Procès du meurtre de George Floyd: les jurés face à plusieurs options

  • Biden a évoqué «l'angoisse» de la famille de George Floyd dans l'attente du verdict 
  • Quel que soit le verdict, les autorités fédérales, qui mènent leur propre enquête depuis des mois, pourraient décider de poursuivre le policier pour violation des lois américaines sur les droits civiques

MINNEAPOLIS: Après trois semaines de procès, les jurés se sont retirés lundi pour débattre de la culpabilité du policier blanc Derek Chauvin dans la mort de l'Afro-Américain George Floyd. Plusieurs options s'offrent à eux. 

Trois chefs d'accusation  

Derek Chauvin, 45 ans, est jugé pour trois chefs d'accusation et peut être condamné pour l'un d'entre eux, deux d'entre eux ou les trois. Les peines ne se cumulent pas.  

Il est d'abord inculpé de « second-degree unintentional murder », passible de 12 ans et demi de prison selon le barème établi par l'Etat du Minnesota pour une première condamnation, ce qui est le cas du policier. Mais le juge dispose d'une certaine latitude pour diminuer ou augmenter cette peine, s'il conclut à l'existence de circonstances aggravantes. Ce chef d'accusation, qui fait normalement encourir 40 ans de prison, suppose que Chauvin a tué dans le cadre d'un crime dangereux, même s'il n'avait pas forcément l'intention de causer la mort (comme pour les braquages qui dégénèrent). En revanche il implique que le policier avait l'intention de commettre des violences illégales à l'encontre de George Floyd. 

Le deuxième chef d'accusation, « third-degree murder », est également assorti d'une peine de 12 ans et demi de réclusion pour une première condamnation, et de 25 ans autrement. Il s'applique aux personnes ayant causé une mort sans l'intention de la donner, mais en commettant un « acte particulièrement dangereux » manifestant un «esprit malfaisant dépourvu de respect pour la vie humaine ». Cette charge ouvre aux jurés une voie plus facile pour condamner lourdement le policier. 

Le troisième chef d'accusation, « second-degree manslaughter », est passible de quatre ans de prison pour une première condamnation, et de 10 ans autrement. Il s'applique à un homicide involontaire résultant d'une grave négligence, commise en pleine conscience, et faisant courir un risque à la vie d'autrui.  

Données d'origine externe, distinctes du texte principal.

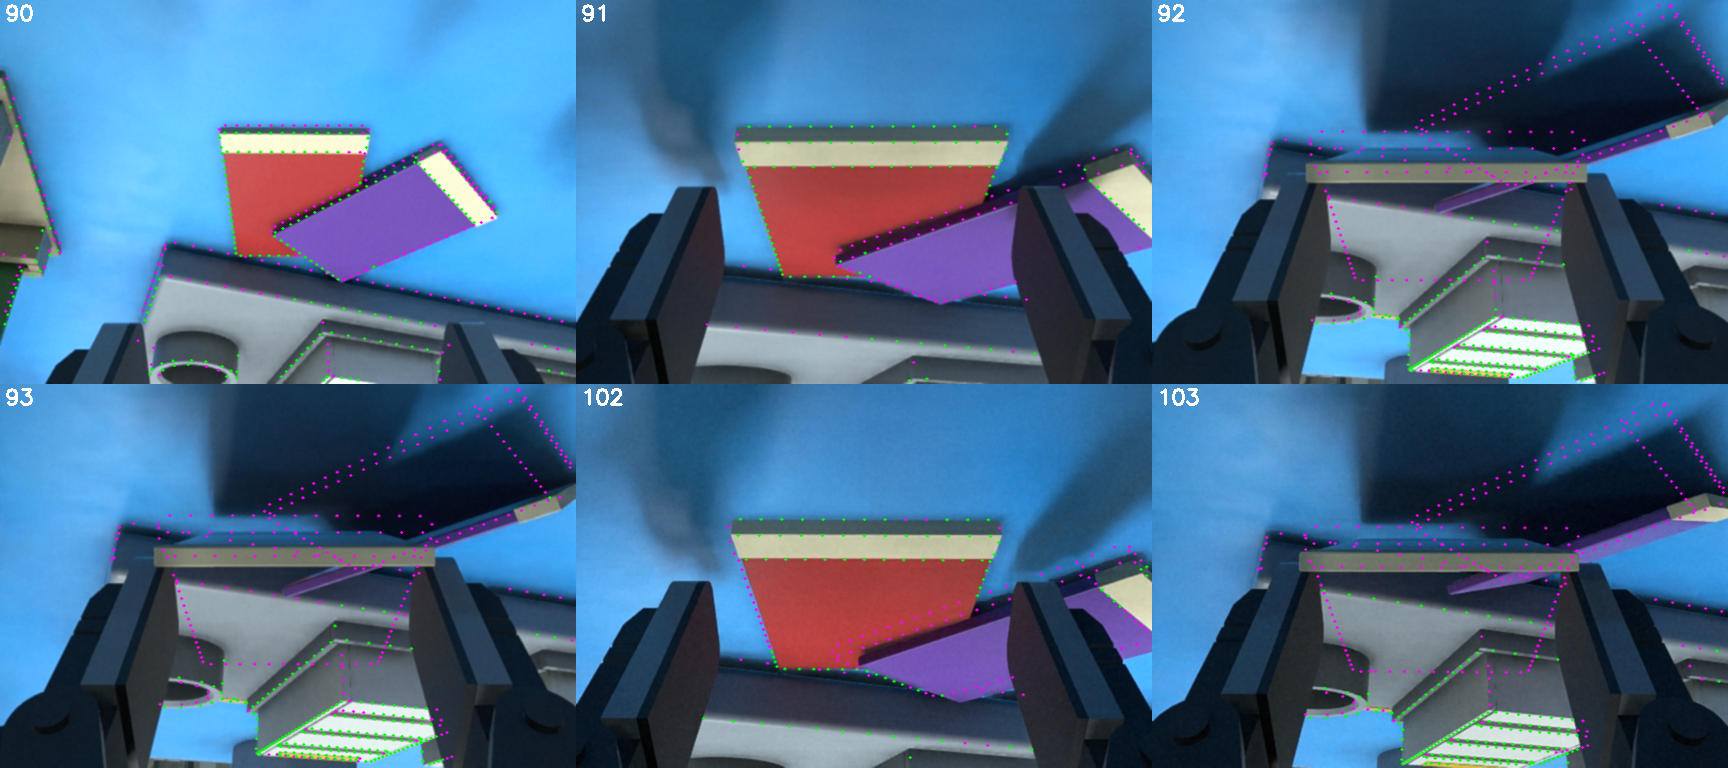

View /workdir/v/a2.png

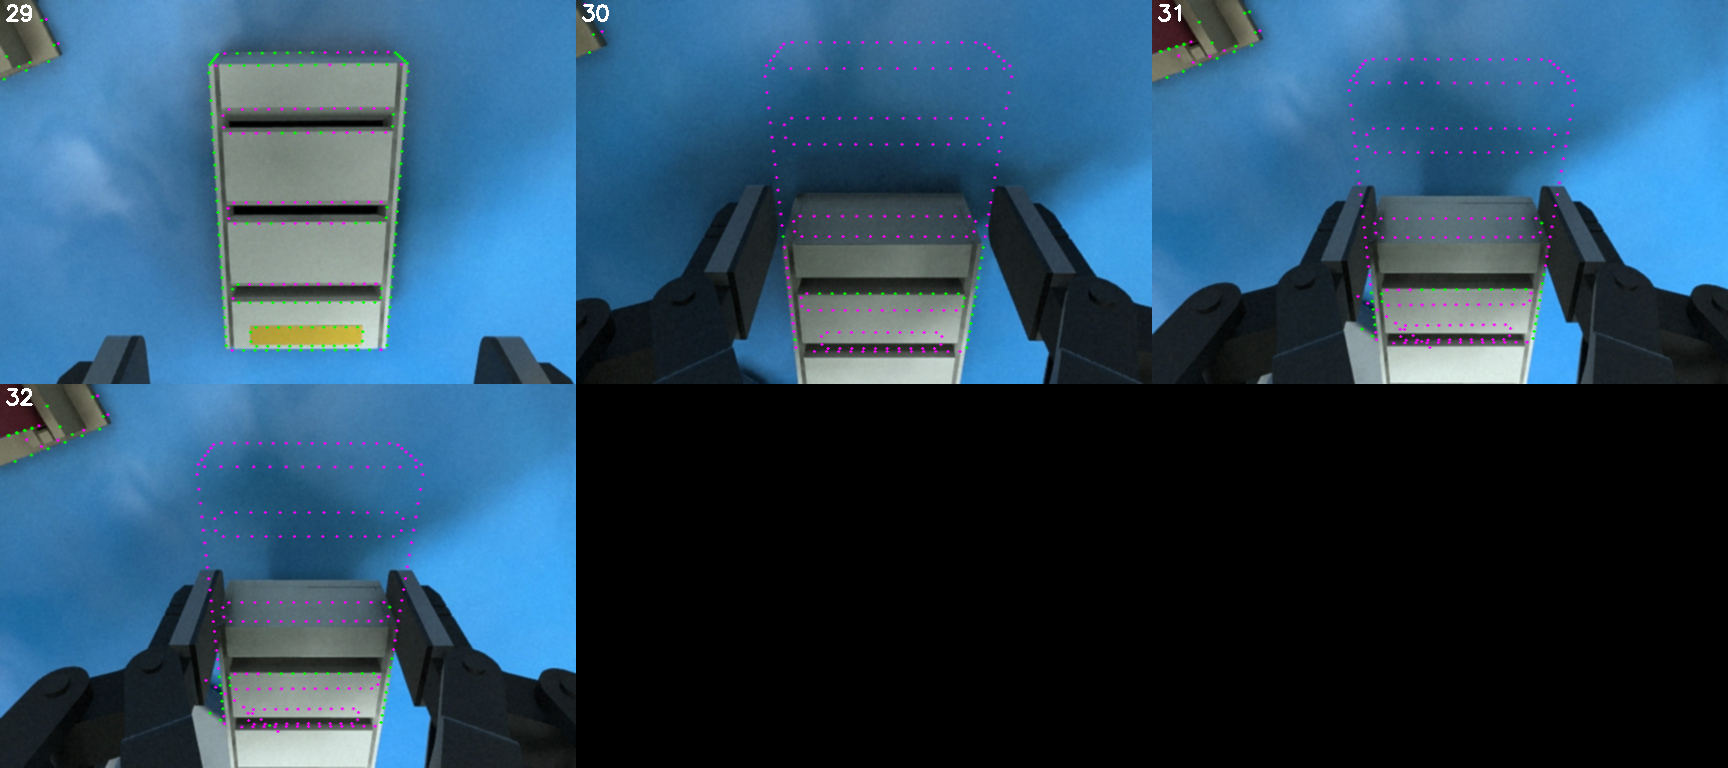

Scénario 1: l'acquittement 

Cette hypothèse semble peu probable, car elle supposerait que les douze jurés se prononcent pour l'acquittement sur les trois chefs d'accusation. Cela signifierait la fin de la procédure devant la justice du Minnesota, l'accusation ne pouvant faire appel d'un tel verdict. 

Scénario 2: la déclaration de culpabilité 

Là encore, il faudrait un jury unanime. Les condamnations de policiers pour meurtre sont très rares aux Etats-Unis, les jurés ayant tendance à leur octroyer le bénéfice du doute. Mais l'affaire Floyd sort du cadre ordinaire. 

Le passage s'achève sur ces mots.